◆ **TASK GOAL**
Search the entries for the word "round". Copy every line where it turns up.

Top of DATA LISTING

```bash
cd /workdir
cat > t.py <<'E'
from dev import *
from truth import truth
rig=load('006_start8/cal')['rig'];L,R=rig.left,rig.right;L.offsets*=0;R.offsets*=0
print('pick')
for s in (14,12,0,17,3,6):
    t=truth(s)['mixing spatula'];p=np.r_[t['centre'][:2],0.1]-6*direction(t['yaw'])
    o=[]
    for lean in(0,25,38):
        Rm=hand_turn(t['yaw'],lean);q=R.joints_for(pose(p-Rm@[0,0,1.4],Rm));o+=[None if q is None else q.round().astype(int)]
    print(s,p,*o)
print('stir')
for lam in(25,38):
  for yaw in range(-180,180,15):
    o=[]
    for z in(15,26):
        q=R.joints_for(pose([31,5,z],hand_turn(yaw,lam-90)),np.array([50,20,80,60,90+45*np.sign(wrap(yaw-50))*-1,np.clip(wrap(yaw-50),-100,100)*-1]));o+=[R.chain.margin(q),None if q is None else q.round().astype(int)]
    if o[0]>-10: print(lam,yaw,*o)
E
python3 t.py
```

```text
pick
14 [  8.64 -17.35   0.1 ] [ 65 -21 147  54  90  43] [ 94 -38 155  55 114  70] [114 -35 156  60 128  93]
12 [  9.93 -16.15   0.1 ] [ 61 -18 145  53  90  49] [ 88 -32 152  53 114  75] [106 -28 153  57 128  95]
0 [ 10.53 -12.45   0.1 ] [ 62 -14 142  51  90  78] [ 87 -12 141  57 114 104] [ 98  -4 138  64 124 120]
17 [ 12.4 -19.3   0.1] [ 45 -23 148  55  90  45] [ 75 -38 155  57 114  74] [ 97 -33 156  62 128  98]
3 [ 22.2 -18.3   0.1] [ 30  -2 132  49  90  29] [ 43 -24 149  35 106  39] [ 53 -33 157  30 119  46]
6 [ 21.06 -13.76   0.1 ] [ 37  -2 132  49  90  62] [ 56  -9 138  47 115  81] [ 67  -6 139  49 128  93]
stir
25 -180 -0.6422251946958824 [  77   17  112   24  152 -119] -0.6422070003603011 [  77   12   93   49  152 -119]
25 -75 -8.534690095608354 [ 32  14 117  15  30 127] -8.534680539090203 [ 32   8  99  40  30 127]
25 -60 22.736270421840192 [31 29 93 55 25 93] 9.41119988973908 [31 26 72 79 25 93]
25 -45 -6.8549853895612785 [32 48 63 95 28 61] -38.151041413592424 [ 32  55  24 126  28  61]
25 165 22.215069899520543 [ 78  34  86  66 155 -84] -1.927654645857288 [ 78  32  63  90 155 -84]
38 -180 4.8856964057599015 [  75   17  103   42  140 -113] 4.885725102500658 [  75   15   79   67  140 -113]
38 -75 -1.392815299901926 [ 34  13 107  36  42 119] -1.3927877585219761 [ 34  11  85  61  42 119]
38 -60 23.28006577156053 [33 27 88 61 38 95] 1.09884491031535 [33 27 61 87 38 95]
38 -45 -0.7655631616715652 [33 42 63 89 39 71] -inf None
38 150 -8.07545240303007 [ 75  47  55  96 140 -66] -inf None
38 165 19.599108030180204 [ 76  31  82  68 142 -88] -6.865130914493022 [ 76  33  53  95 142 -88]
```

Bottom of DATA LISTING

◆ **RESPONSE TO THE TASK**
        Rm=hand_turn(t['yaw'],lean);q=R.joints_for(pose(p-Rm@[0,0,1.4],Rm));o+=[None if q is None else q.round().astype(int)]
        q=R.joints_for(pose([31,5,z],hand_turn(yaw,lam-90)),np.array([50,20,80,60,90+45*np.sign(wrap(yaw-50))*-1,np.clip(wrap(yaw-50),-100,100)*-1]));o+=[R.chain.margin(q),None if q is None else q.round().astype(int)]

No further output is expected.